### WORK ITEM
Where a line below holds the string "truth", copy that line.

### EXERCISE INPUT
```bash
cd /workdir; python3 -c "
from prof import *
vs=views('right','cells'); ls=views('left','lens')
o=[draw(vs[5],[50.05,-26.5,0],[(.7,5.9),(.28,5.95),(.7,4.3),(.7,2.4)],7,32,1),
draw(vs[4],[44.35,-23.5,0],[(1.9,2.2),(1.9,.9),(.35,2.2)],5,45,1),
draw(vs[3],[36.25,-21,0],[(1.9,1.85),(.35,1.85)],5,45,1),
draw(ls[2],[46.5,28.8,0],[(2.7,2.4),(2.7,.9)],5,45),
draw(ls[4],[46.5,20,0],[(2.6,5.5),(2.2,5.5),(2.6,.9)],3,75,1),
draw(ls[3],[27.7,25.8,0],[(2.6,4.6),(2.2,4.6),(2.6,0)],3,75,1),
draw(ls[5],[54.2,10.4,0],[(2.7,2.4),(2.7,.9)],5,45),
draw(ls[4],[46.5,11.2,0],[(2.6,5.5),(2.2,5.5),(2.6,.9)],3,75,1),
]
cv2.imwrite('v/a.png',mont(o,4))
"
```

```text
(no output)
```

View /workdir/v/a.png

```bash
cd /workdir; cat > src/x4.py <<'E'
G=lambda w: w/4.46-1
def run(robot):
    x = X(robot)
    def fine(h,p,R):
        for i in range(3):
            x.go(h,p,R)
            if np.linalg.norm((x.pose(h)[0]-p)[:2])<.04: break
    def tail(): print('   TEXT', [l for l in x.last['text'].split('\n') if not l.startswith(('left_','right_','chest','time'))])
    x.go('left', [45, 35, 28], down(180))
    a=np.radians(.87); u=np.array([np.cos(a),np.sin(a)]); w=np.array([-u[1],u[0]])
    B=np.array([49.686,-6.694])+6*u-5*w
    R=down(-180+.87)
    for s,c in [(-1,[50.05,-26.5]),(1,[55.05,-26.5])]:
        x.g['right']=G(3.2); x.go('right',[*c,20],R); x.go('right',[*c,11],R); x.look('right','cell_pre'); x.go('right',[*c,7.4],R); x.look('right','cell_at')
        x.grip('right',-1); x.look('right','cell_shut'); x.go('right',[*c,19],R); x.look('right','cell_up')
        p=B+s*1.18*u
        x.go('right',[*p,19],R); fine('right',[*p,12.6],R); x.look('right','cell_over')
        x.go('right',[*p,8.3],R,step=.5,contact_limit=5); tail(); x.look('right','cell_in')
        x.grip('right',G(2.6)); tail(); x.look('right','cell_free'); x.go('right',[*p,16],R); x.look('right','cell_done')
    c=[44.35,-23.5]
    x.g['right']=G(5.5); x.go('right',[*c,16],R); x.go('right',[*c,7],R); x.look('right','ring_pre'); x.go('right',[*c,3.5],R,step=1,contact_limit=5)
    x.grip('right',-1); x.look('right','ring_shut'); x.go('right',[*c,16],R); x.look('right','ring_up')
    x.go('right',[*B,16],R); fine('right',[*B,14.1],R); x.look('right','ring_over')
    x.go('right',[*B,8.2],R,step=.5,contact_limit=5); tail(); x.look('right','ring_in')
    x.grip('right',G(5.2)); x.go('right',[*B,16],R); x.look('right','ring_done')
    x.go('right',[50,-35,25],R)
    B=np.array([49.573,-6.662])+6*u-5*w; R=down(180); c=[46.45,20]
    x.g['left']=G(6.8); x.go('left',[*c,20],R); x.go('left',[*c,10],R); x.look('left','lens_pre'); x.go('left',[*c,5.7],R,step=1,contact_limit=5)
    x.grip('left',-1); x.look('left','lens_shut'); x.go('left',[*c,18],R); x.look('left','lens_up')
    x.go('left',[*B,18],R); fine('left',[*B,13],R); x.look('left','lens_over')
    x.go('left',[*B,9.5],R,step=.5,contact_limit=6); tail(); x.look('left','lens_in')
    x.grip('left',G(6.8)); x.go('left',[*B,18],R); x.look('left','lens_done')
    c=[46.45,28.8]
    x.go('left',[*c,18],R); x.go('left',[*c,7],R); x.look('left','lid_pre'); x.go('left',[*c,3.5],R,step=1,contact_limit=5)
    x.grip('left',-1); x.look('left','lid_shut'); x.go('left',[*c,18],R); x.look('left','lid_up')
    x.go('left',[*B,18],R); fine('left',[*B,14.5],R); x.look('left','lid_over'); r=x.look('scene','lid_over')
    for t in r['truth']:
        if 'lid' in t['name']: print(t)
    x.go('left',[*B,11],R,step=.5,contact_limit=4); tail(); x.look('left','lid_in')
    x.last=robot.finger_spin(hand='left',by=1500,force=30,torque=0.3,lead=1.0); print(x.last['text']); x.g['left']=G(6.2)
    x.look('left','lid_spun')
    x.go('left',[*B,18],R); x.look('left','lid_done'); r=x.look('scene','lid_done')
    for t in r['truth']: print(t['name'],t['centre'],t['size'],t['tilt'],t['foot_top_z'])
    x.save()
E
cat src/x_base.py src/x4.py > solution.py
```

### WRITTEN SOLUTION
    for t in r['truth']:
    for t in r['truth']: print(t['name'],t['centre'],t['size'],t['tilt'],t['foot_top_z'])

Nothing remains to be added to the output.